ハイチ大地震 交錯する怒りと嘆き、進まぬ支援(産経新聞)

 【ポルトープランス(ハイチ)=松尾理也】ハイチ大地震は17日で発生から6日目を迎え、緊急支援の力点は生存者の救出から被災者の保護に移りつつある。とはいえ、支援は遅々として進んでいない。黙示録的な光景が広がる首都ポルトープランスの住民の間には、怒りと嘆きのふたつの感情が交錯していた。

 日本の医療支援チームが被災地入りしたこの日、潘基文国連事務総長も現地に到着し、国家機能を実質的に失ったハイチの現状を「過去数十年で最大の人道危機の一つ」と表現した。国連人道問題調整事務所(OCHA)によれば、各国救援隊は43カ国から1700人あまりとなったが、混乱は拡大しており、ハイチ当局は同日、30日間の非常事態を宣言した。

 倒壊した市中心部のホテル「ベル・ハイチ」。がれきとなった現場では、仏領マルティニーク島から来たレスキュー隊が救出作業をしていた。「まだ生存の兆候が残っている」。ホテルには考古学の発掘作業に携わっていたフランス人団体客が滞在していたという。

 ただ、一般的に「生存の限界」とされる発生後72時間が過ぎた今、作業の力点は次第に生存者の救出から、がれきの撤去や被災者の保護に移りつつある。ホテル近くの別の倒壊現場では、だらんと垂れた死体の手足が、がれきの撤去作業をしていたシャベルからはみ出していた。
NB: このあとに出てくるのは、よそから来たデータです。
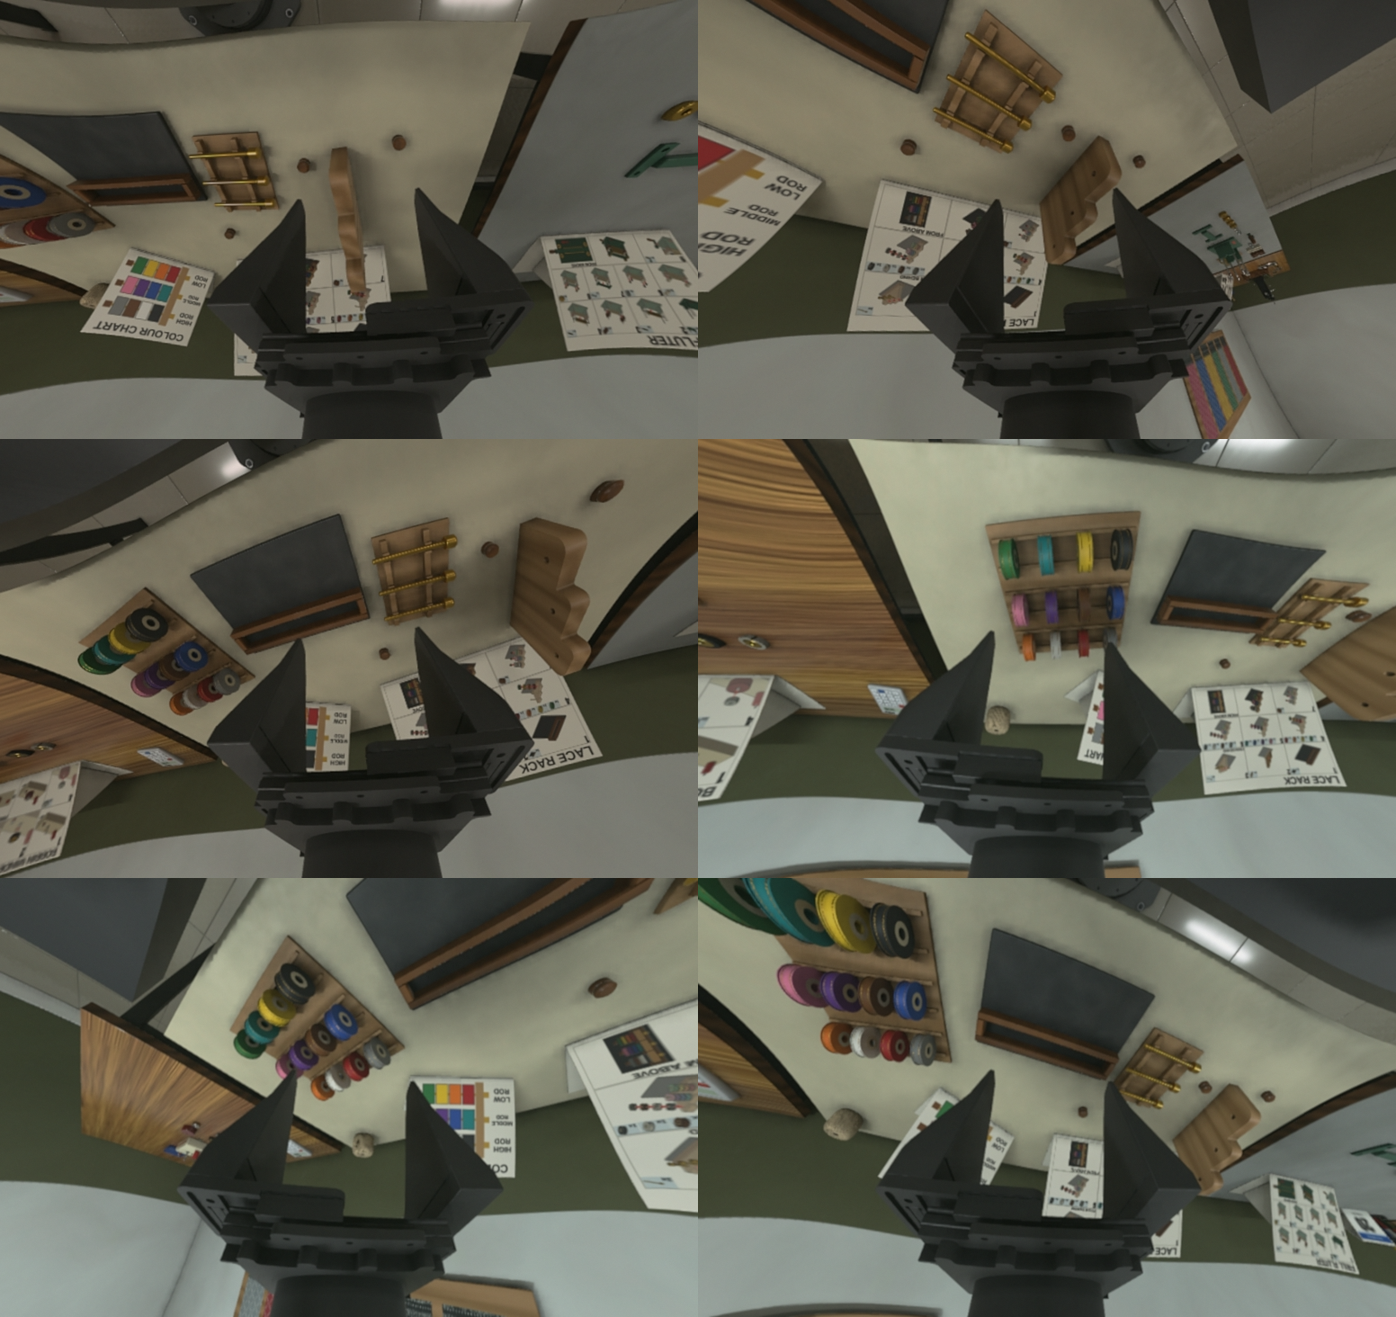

 大地震のシンボルともなった倒壊した大統領府。フェンスで仕切られた外側で、被害が大きかった高台の住宅地から避難してきたというダビド・オキシジンさんは、「この青々とした大統領府の芝生はいったいだれのためか。被災者に開放すべきだ」と話す。

 大統領府近くのポルトープランス総合病院では、ジャン・レベック医師が青い手術着姿で忙しく立ち働いていた。休暇先の米国から急遽帰国したレベック医師は、「電気がなく、手術は昼間しかできない。病棟が倒壊して、術後は屋外のベッドに野ざらし。なにより発電機を届けてほしい」と訴えた。患者のベッドが野戦病院さながらに並ぶすぐ横の道路脇には、手足のない遺体が転がっている。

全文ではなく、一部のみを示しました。